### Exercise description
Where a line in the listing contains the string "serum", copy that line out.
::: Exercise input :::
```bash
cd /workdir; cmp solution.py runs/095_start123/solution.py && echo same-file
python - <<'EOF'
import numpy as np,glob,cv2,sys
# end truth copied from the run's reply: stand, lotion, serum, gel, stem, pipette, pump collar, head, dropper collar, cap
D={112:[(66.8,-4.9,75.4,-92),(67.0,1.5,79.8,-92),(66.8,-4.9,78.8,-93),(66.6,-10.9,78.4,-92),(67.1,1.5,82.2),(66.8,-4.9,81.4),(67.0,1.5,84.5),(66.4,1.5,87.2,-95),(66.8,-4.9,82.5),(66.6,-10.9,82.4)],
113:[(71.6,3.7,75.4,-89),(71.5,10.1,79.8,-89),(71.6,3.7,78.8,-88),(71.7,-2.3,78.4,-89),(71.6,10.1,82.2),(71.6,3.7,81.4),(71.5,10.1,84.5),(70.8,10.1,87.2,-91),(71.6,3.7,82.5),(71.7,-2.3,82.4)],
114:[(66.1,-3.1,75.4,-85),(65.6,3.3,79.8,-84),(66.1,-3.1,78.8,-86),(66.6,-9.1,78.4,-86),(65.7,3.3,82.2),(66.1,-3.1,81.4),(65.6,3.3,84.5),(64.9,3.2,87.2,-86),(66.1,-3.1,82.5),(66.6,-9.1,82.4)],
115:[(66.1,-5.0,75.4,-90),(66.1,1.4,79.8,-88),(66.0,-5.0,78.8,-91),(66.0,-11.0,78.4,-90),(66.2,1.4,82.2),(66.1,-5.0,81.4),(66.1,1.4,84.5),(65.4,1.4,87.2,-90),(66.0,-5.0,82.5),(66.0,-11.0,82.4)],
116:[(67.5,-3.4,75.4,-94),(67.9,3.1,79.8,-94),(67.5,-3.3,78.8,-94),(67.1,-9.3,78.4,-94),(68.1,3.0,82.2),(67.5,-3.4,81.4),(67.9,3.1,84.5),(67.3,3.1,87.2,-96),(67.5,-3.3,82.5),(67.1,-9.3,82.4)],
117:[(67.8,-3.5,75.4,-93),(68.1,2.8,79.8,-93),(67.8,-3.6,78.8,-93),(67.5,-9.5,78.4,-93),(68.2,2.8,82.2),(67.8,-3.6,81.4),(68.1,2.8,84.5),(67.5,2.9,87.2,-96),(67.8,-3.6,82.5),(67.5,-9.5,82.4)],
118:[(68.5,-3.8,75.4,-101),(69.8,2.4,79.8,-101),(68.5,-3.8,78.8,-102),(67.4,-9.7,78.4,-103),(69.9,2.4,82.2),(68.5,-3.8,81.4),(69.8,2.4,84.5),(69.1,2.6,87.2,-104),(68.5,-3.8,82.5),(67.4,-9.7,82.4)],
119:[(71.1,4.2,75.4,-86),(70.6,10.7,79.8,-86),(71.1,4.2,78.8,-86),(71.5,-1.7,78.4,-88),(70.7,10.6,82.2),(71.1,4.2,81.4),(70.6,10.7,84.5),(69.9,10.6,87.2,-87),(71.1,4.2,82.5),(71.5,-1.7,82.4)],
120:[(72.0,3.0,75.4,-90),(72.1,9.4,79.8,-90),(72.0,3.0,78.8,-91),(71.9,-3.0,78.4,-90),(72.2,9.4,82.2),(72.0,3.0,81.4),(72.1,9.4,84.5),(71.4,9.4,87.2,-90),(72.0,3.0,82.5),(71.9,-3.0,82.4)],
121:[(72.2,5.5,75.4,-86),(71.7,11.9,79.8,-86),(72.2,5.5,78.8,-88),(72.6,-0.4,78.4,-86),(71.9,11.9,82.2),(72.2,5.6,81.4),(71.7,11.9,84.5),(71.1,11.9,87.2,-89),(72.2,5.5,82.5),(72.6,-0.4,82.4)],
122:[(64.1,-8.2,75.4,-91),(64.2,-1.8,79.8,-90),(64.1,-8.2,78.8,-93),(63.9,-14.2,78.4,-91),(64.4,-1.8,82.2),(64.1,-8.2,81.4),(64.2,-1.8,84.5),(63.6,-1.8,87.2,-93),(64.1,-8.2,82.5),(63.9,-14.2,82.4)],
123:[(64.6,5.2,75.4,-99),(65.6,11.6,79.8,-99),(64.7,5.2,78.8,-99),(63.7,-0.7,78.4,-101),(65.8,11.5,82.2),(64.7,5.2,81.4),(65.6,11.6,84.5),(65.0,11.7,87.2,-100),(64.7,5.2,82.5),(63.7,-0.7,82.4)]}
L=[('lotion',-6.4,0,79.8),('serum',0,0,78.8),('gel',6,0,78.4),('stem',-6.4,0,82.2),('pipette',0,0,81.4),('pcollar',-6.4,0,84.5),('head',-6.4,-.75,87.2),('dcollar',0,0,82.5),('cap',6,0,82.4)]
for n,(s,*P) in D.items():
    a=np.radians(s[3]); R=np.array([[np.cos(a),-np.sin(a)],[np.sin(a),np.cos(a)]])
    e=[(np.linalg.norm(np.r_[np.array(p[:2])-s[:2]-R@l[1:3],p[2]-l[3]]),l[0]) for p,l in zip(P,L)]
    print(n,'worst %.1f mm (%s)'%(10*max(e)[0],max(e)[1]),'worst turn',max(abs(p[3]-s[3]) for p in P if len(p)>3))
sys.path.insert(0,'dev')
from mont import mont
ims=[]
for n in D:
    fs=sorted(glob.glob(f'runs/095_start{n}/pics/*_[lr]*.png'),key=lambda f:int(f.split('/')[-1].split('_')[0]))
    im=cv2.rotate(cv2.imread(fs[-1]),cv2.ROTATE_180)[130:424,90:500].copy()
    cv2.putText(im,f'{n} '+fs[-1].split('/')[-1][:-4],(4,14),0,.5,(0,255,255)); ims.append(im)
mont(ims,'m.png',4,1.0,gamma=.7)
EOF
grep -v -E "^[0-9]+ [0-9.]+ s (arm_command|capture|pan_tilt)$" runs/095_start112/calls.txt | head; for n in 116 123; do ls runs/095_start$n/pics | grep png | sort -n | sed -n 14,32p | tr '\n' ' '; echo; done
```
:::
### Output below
# end truth copied from the run's reply: stand, lotion, serum, gel, stem, pipette, pump collar, head, dropper collar, cap
L=[('lotion',-6.4,0,79.8),('serum',0,0,78.8),('gel',6,0,78.4),('stem',-6.4,0,82.2),('pipette',0,0,81.4),('pcollar',-6.4,0,84.5),('head',-6.4,-.75,87.2),('dcollar',0,0,82.5),('cap',6,0,82.4)]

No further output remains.